Кольо продолжал теперь идти один, прислушиваясь к своим шагам. Город спал. Спали тысячи людей, а в казармах тем временем расстреливали и забивали до смерти им подобных. Немногие знали, что происходит, другие — те, что знали, — считали это вполне нормальным, правомерным в жизни государства, потому что только так можно сохранить власть и свое богатство; третьи же горели желанием отомстить за убийства и мучения. Поняв, что в голове у него сиова начинает все путаться, сплетаясь в нечто неясное и жуткое, Кольо стал вспоминать Зою, но в нем вспыхнула враждебность к ней и ко всему ее «аристократическому» кварталу. Зоя и все на этой улице, в том числе Балчев, принадлежали к тем, кто одобрял убийства и пытки!.. Сердце его билось глухо, словно в какой-то пустоте. «Может, я уже больше не смогу любить?» — с испугом подумал он, и вопрос, как теперь жить и любить, снова возник перед ним. Он вспомнил о потоках света, заливающих небо, и понял, что заставило его подняться на ноги в канаве у шоссе. Этот свет наступающего утра существовал и в душе его. Он был для него воплощением красоты и добра, он был верой в будущее и в смысл самой жизни. «Но смогу ли я сберечь его раз и навсегда? — спрашивал он себя, испугавшись зародившегося сомнения. — Потому что, если я его утрачу и перестану верить в него, придется объявить войну самим ангелам. И тогда жизнь мою окутает непроглядный мрак, а разум будет обречен на блуждания, встанет на путь самообмана и начнет оправдывать все мои дурные поступки. Никогда! Никогда! — воскликнул он про себя. — Не веря в этот свет, я не смогу существовать. Он мне дан вместе с познанием. Он заставляет меня страдать, и в трудные моменты у меня будет появляться искушение отречься от него, но я знаю, что, пока я жив, я буду держаться за него. Поклон тебе, прекрасная и страшная земля, и тебе, сияющее небо, поклон вам, мученики этой ночи!» — воскликнул Кольо, перелезая через ограду своего дома, потому что Тотьо Рачик снова запер ворота.
Ночь на двадцать восьмое сентября застала Кондарева в горах, с Грынчаровым, на самой границе между шахтами и хаджидрагановским зимовьем.
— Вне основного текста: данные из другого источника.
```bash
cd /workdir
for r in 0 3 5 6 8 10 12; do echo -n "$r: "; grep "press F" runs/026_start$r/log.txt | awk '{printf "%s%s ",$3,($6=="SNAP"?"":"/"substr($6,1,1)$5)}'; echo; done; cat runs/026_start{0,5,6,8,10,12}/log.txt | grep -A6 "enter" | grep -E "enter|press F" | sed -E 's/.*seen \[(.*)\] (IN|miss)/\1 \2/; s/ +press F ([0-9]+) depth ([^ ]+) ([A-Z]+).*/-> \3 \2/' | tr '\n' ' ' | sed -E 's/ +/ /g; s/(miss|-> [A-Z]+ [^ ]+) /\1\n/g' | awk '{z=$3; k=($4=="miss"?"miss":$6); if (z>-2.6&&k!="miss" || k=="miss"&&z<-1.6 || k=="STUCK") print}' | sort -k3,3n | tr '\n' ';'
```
Третьего дня они совершенно случайно наткнулись на Петра Янкова и еще нескольких человек и вместе ночевали в зарослях папоротника, обессилевшие от усталости и голода. Янков закутался в драную пастушью бурку, Сана лег прямо на холодные папоротники, и его старый бронхит, заработанный на войне, свистел в груди, как пищалка. Где-то внизу, на хуторке, горец доил овец и покрикивал: «Рый! Рый!» — а им слышалось «Ура! Ура!» преследующей их погони, — и они представляли себе навесы с теплыми козьими шкурами, которые посулил им Менка на каком-то затерянном в горах хуторе. Время от времени пулемет простреливал лесосеки. Окрестные горы кишели войсками и близкими бежавших в леса повстанцев. Допоздна слышались крики женщин, искавших своих мужей; какой-то старик звал сына, и на его жалобный зов отвечала сова своим насмешливым: ху-ху-ху-у! Власти посылали в горы отцов, невест и даже детей, обещая помиловать каждого добровольно сдавшегося повстанца. И последние несколько человек, которые шли с Кондаревым, этим утром ушли вниз в свои села, а других изловили еще раньше… Вел их сам Янков. Он оплакивал партию — считал ее уничтоженной и, расставаясь, сказал Кондареву, что такие, как он, погубили движение и что придет день, когда он за это ответит.